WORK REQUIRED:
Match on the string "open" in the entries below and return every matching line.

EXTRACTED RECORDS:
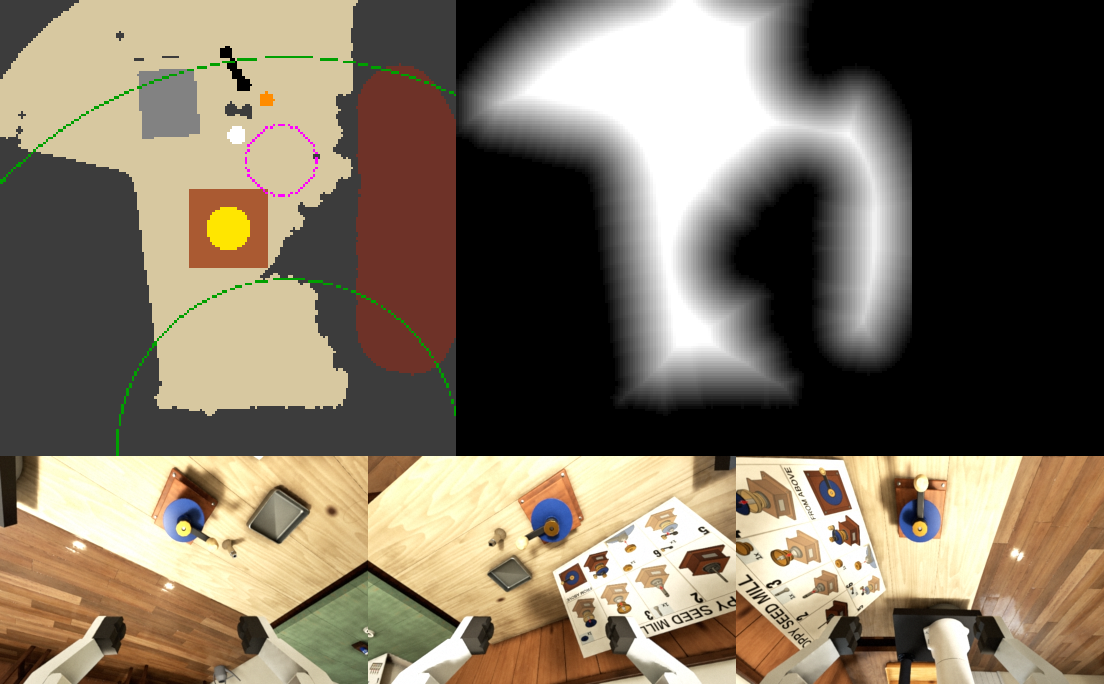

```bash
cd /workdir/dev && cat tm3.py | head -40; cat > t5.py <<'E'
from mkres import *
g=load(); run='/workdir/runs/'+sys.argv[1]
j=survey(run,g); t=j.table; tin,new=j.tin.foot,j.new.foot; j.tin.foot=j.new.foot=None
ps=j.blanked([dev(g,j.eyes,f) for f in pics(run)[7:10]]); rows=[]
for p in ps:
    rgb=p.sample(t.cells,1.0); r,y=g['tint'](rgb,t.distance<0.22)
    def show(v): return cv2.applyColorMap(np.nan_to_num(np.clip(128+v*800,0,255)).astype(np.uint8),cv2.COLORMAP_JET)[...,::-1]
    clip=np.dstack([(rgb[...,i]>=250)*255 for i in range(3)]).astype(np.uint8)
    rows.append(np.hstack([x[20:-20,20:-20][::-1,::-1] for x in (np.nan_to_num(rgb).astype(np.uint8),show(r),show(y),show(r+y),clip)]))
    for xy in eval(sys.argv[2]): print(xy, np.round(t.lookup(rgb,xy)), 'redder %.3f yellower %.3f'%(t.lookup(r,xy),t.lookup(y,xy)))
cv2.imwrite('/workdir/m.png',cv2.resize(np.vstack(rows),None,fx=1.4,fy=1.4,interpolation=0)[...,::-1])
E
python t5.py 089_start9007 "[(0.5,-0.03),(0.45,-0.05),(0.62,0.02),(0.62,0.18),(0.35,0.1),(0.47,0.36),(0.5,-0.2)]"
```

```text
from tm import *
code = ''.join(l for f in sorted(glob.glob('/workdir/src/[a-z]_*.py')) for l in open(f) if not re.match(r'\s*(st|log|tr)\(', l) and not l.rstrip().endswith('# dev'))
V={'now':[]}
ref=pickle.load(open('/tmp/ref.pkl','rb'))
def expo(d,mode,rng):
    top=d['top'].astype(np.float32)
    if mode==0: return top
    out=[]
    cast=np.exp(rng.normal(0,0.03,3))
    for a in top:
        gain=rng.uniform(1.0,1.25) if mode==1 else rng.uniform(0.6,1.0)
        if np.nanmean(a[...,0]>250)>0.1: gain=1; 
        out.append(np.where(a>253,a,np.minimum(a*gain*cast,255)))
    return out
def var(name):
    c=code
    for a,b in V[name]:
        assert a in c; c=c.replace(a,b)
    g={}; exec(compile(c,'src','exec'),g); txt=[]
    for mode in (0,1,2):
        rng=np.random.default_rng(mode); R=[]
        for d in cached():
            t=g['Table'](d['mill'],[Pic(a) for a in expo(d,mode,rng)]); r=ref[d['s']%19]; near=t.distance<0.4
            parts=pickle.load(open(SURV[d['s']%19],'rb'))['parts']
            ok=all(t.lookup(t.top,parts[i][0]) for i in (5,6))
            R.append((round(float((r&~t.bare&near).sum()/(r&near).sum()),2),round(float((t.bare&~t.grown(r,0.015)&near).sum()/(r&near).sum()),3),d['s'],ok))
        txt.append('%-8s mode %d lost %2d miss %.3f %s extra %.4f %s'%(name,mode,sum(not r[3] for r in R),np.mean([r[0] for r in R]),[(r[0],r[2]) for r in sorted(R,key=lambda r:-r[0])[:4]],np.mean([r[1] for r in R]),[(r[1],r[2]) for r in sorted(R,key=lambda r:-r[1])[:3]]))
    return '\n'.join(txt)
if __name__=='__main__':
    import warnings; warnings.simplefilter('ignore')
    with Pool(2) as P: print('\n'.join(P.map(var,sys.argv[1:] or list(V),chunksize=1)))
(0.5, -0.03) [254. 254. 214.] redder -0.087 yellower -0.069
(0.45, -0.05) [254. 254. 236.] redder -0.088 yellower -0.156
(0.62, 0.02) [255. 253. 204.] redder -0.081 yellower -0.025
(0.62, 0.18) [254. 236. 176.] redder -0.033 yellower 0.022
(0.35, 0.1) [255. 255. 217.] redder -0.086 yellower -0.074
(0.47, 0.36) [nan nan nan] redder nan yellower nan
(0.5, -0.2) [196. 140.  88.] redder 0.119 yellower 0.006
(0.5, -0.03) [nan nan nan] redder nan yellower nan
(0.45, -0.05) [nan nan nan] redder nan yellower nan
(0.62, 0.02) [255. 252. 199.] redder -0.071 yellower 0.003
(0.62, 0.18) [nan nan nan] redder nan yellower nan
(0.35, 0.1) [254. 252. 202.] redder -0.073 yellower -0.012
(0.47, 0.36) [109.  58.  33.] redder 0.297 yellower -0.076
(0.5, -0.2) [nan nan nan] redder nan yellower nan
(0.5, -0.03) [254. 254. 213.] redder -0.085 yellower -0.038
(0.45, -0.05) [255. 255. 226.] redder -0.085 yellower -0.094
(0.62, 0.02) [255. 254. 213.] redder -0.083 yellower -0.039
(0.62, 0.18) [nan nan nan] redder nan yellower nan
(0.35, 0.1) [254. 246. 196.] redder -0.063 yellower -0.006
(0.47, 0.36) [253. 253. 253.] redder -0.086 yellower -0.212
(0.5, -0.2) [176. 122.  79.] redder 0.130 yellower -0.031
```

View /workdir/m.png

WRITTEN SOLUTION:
code = ''.join(l for f in sorted(glob.glob('/workdir/src/[a-z]_*.py')) for l in open(f) if not re.match(r'\s*(st|log|tr)\(', l) and not l.rstrip().endswith('# dev'))
ref=pickle.load(open('/tmp/ref.pkl','rb'))
            parts=pickle.load(open(SURV[d['s']%19],'rb'))['parts']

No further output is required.